From everlasting times ‘til now,
To storied lands, we all must bow;
Where magic rings within our souls
And as we shatter, we are whole.
This is the night to join the Dance,
Partake in all-renewing trance;
Where worlds within and out are One,
Our sacred journey now begun.
To greet the ones we loved before,
Our kith and kin from days of yore,
Forgiven foe and long-lost friend –
We dwell among you yet again.
For now the worldly veils are thin,
Where hope and healing can begin.
Our deeds are done; the hour is late
To rest within the arms of Fate.
By fin and feather, leaf and bark,
As sun now banks to sheltered spark;
This year of trial and joy is past
Within the Circle we have cast.
And as the light around us fades
In golden shadows through the glade,
Like distant echoes down the hall,
We answer Samhain’s ancient call …

The photo is of roasted dandelion root ‘coffee’ and some wild fennel seed/acorn flour/wild black walnut biscotti. I hope you are able to sit with some warm drinks and treats with friends and family. That you give your children gifts of the sweetness of life. May you enjoy the dance between the dark and the light!

Prick or Treat
Happy Halloween! I couldn’t resist the title. Looking for some sweet treats for Hallowmas? Would you like to honor and feed your ancestors with some wild treats? Here are a few ideas. The first is a delicious prickly pear cheesecake, that really held its beautiful fuchsia coloring during cooking. Second is a prickly pear fruit sorbet, containing no added sugar or egg whites. You simply freeze prickly pear juice, stirring occasionally during the freezing process, for a really simple and yummy dessert or palate cleanser. Fun to save the prickly pear fruit shell and fill it with sorbet…bummer the picture turned out crummy.
Prickly Pear Cheesecake
Crust
1 1/2 c almond crunchies (*see below), or graham cracker crumbs
6 T butter
1/4 c sugar
Cheesecake
1 # cream cheese
1/2 c sugar
3 eggs, separated
1/4 c unbleached white flour
2 t lemon juice
1 t lemon rind
1 t vanilla extract
1/2 c heavy cream
1 c prickly pear juice, cooked down/reduced to 1/4 c
*To make ‘almond crunchies’ I soaked almonds in water for 12 hours, drained and pureed with cinnamon and vanilla. This was then spread onto dehydrator sheets and thoroughly dried. Butter your pie pan and press in crust mixture.
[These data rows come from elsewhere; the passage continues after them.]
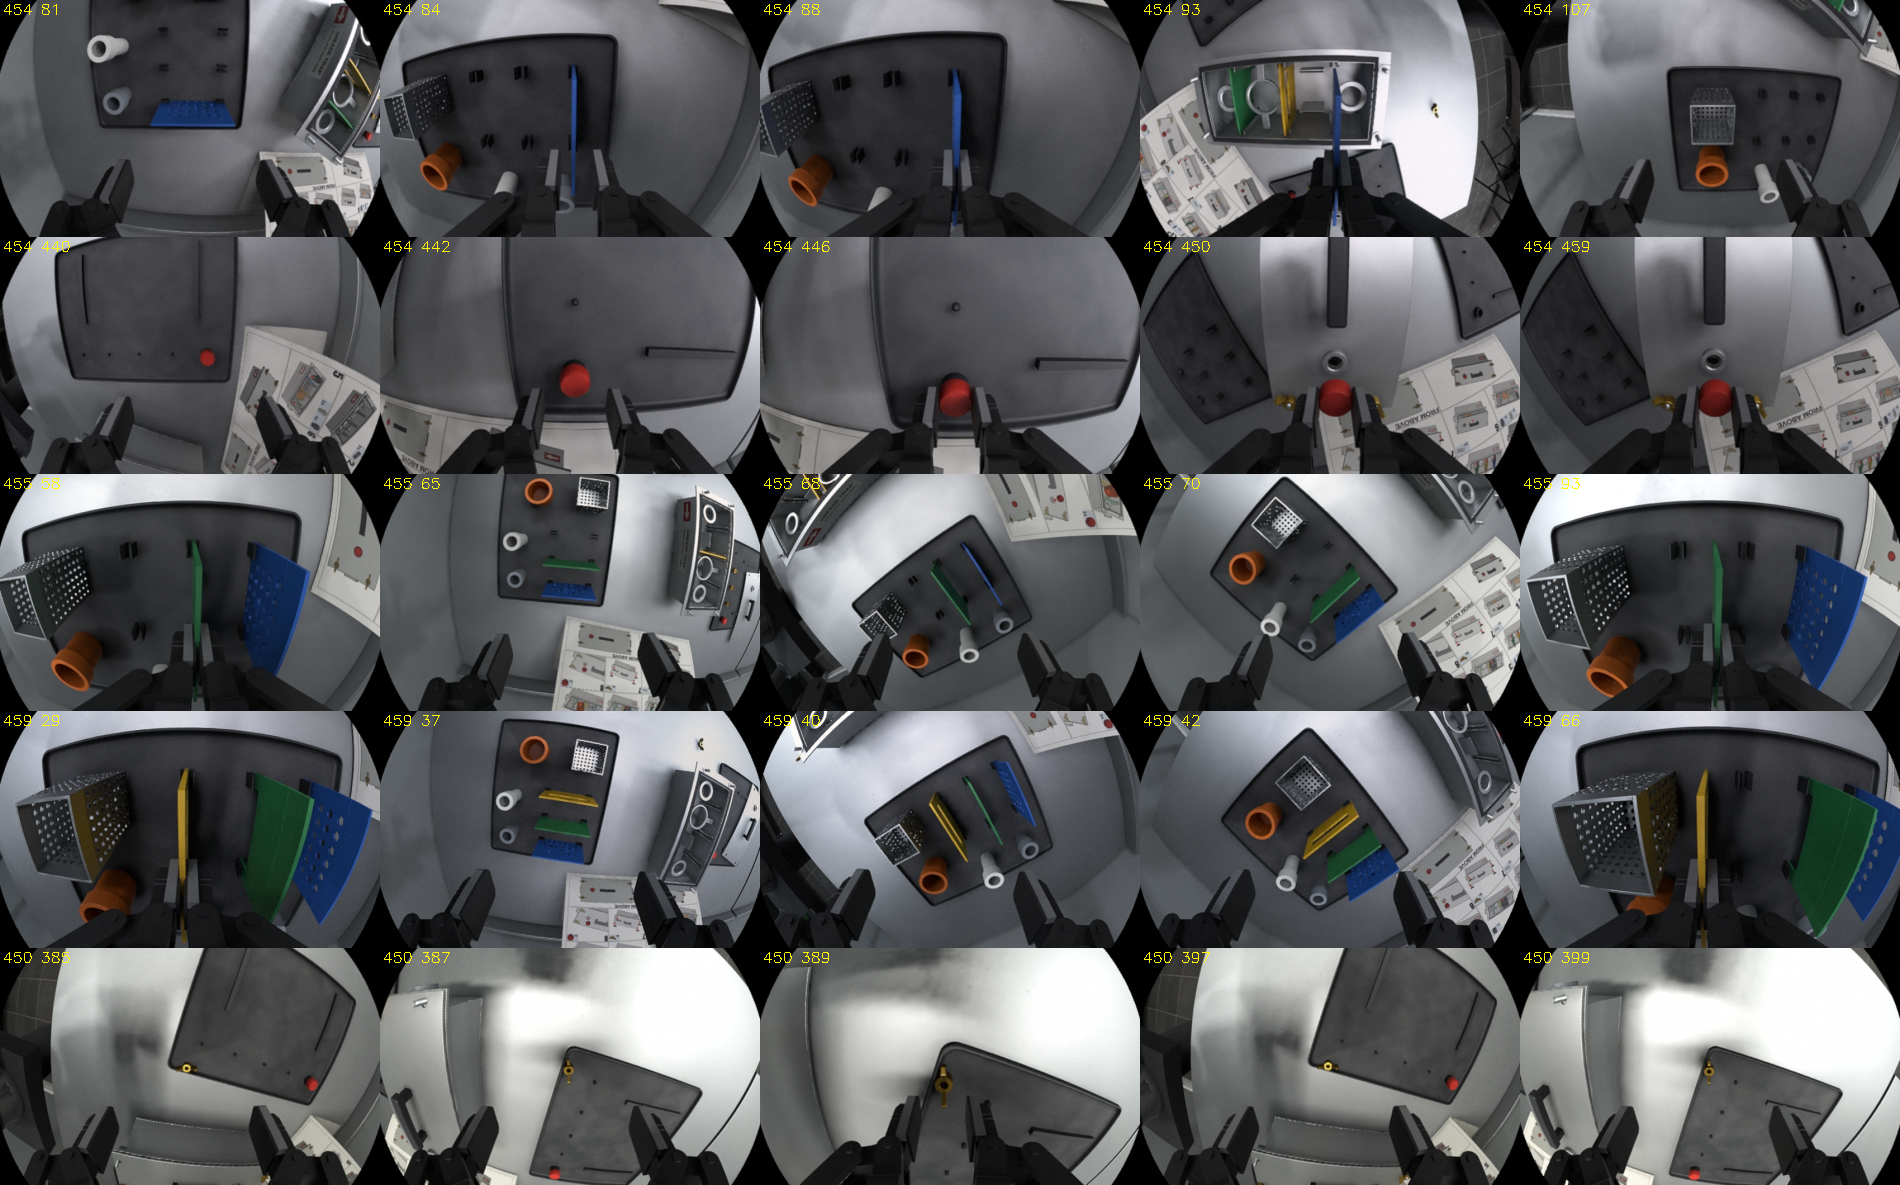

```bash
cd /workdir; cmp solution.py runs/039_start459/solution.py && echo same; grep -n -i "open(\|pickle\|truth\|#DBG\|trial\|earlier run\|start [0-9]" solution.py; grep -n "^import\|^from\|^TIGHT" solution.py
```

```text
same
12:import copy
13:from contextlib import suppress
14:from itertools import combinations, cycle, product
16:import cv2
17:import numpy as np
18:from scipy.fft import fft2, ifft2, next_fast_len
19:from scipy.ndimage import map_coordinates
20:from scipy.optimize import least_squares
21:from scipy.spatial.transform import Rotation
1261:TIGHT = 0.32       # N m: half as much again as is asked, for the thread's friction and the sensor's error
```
Take one cup of pure prickly pear juice and reduce over low heat to 1/4 cup. Preheat oven to 300°. Put cream cheese, sugar, and egg yolks into mixing bowl and cream them together. Beat egg whites and fold into creamed mixture. Add remaining ingredients, pour into pie pan, and bake at 300° for roughly 40 minutes. Rotate 1/2 way during the baking process.

Prickly Pear Sorbet
Take freshly processed prickly pear juice and pour into bowl or pan. Only fill to about 2” deep. Stir roughly once per hour until you have a smooth and slushy consistency.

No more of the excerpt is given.